Let’s talk about failure.

I started this blog post three times, and I failed each time. Every effort was a mis-step. The wrong focus here, the wrong details there. One version never got anywhere, and the other simply got way too lofty way too quickly.

In setting out to write a blog about failure, I failed three times before I found a direction that worked. I am sure that, at this very moment, you are absolutely marveling at the power of my words. I’d actually be satisfied with a chuckle. Thanks. I appreciate that.

The thing is that we spend a lot of time trying to avoid failing, as if it’s a bad thing. And granted – it can absolutely be a bad thing. Fail too big, and you can bring down your business, cause yourself serious injury, et cetera et cetera. But failure isn’t exactly the opposite of success; we should try more and more to treat it as a byproduct of even trying to succeed.

Importantly, failure can get you even more motivated to not only succeed, but to succeed spectacularly. It fires you up, and strengthens your resolve.

And probably most importantly, failure means you tried. It’s how we innovate. It’s how we develop. It’s how we grow our businesses and expand into new markets.
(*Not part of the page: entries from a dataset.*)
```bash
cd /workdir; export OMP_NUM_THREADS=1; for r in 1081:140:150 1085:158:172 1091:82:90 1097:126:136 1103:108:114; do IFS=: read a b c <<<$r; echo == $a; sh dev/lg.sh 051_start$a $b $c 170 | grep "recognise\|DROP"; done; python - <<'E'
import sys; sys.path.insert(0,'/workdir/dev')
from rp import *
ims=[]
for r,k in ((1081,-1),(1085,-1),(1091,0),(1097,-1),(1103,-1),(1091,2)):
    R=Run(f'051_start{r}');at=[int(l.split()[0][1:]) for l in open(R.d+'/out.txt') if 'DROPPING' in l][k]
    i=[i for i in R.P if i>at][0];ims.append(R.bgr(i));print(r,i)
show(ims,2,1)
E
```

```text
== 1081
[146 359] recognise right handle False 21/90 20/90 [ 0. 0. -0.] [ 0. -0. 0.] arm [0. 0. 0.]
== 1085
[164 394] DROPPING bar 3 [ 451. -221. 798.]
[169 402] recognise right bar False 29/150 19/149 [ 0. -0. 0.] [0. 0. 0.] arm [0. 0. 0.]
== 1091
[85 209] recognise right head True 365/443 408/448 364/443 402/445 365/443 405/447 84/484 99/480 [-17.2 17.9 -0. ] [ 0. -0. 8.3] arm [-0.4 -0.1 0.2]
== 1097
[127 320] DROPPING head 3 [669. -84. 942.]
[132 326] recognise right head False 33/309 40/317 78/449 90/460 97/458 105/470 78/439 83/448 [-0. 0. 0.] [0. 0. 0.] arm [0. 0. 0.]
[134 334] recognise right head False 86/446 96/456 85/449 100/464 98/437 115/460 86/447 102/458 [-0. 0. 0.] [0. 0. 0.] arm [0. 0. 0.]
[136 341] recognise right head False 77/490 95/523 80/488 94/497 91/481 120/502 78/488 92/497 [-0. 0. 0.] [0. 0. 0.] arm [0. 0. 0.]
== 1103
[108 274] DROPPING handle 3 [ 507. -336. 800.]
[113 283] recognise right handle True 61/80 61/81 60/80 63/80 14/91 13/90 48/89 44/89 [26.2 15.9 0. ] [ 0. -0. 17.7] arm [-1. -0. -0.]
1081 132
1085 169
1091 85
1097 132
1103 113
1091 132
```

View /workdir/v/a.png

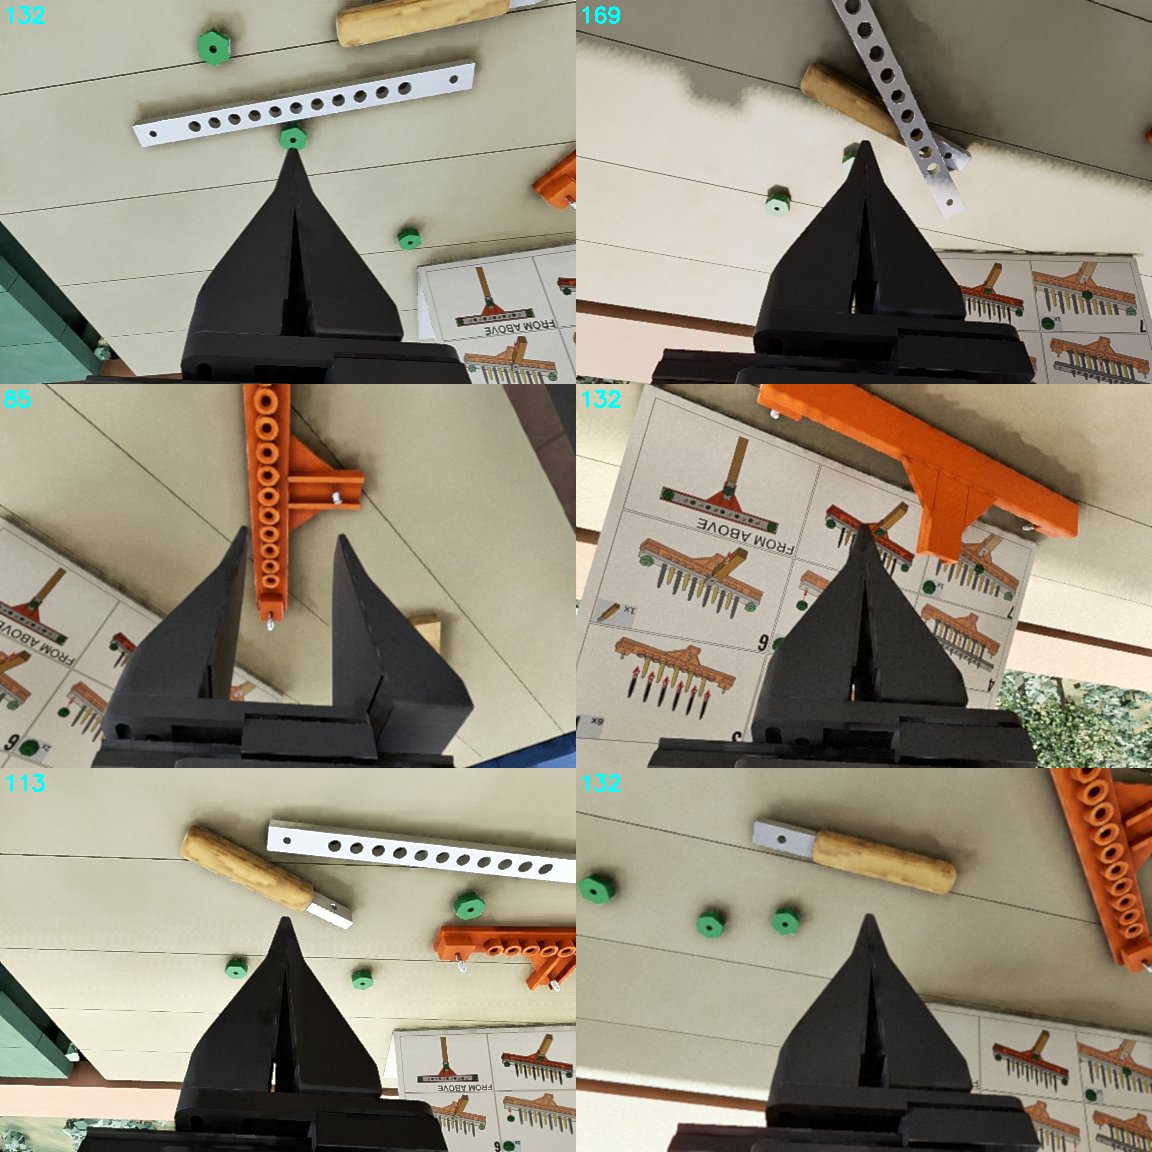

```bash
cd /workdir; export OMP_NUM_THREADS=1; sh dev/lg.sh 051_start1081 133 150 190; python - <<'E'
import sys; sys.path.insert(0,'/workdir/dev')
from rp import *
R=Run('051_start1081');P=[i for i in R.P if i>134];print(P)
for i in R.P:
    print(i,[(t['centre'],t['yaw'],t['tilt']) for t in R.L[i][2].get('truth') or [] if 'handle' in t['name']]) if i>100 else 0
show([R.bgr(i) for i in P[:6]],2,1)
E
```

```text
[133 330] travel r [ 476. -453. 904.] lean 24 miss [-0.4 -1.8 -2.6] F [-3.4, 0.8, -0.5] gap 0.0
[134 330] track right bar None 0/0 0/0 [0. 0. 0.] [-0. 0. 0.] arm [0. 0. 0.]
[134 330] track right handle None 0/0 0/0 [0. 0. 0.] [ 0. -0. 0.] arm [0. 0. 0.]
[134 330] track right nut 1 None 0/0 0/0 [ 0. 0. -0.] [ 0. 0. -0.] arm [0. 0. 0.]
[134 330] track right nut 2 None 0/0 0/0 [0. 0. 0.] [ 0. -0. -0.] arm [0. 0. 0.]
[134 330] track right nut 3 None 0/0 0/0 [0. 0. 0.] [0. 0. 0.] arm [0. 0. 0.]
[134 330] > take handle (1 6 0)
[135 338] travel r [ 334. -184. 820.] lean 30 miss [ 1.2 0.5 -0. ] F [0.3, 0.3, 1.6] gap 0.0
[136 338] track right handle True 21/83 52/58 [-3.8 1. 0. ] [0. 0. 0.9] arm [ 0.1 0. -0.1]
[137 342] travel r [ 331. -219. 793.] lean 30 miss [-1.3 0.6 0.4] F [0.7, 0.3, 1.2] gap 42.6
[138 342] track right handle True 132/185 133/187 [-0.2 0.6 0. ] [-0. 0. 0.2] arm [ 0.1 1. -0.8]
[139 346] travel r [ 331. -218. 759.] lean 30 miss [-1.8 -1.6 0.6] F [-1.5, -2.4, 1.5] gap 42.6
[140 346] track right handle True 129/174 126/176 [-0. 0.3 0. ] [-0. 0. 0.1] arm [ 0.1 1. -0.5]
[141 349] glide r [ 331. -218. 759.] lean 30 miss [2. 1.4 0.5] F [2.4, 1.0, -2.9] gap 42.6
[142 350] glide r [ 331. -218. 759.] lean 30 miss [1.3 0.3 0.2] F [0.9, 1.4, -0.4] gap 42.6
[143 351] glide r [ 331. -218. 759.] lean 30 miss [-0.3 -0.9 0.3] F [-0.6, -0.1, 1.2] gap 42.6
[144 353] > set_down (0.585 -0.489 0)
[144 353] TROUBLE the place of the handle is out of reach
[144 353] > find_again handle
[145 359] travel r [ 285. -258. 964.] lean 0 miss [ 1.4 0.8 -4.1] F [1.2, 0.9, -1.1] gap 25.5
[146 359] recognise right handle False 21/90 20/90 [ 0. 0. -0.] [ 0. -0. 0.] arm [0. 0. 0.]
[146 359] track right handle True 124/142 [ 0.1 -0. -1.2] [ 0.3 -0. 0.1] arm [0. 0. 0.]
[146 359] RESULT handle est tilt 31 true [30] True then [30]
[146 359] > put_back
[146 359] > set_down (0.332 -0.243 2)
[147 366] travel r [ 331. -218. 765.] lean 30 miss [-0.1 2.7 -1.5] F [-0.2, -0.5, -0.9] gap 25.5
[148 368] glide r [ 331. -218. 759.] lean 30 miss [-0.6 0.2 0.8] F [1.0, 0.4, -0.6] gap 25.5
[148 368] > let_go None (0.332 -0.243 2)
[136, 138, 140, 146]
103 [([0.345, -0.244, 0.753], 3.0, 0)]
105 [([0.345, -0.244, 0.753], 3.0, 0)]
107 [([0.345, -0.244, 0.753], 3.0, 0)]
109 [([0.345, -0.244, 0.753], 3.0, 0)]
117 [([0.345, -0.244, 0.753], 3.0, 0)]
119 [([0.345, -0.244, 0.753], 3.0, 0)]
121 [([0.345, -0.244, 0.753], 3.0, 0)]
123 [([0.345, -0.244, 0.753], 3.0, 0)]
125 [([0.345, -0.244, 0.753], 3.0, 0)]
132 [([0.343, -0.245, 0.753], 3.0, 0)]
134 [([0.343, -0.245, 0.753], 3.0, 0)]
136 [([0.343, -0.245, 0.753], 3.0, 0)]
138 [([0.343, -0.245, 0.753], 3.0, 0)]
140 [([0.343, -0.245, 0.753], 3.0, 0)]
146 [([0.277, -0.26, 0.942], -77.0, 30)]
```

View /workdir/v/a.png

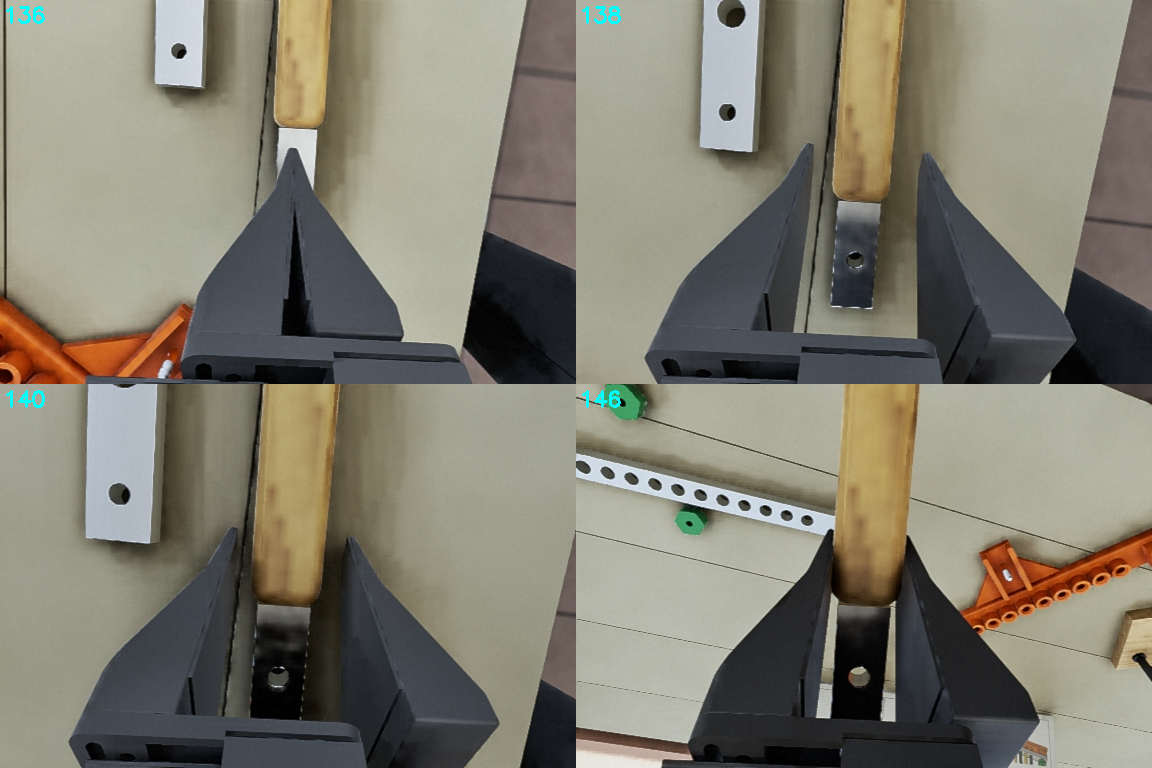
It’s how we launch new products. Heck, it’s how we start new businesses at all.

We can try all we want to manage our risk, but we can never remove it entirely. And the best, most dynamic, most innovative businesses in the world are the ones that aren’t afraid to embrace failure – often gigantic, public, and embarrassing failure.

Do you remember Google Buzz?

Back when social media was kind of still a buzzword and Facebook hadn’t exactly taken over our lives, Google decided it wanted to jump in and get some of those sweet, sweet social media dollars. The plan was super simple, too. “Everyone is already using Google products anyway, so what we’ll do is plug a new social media platform into them.” It was right there in your Gmail. It was attached to your Reader. It was integrated into YouTube. It was pretty much unavoidable, which Google thought would make it convenient.

What it made it was annoying, and worse – people often had no idea they were broadcasting their information and content out into the world at all. And for a company (and a medium!) with a significant history of user privacy issues, well, this was about as dramatic a faceplant as one can imagine.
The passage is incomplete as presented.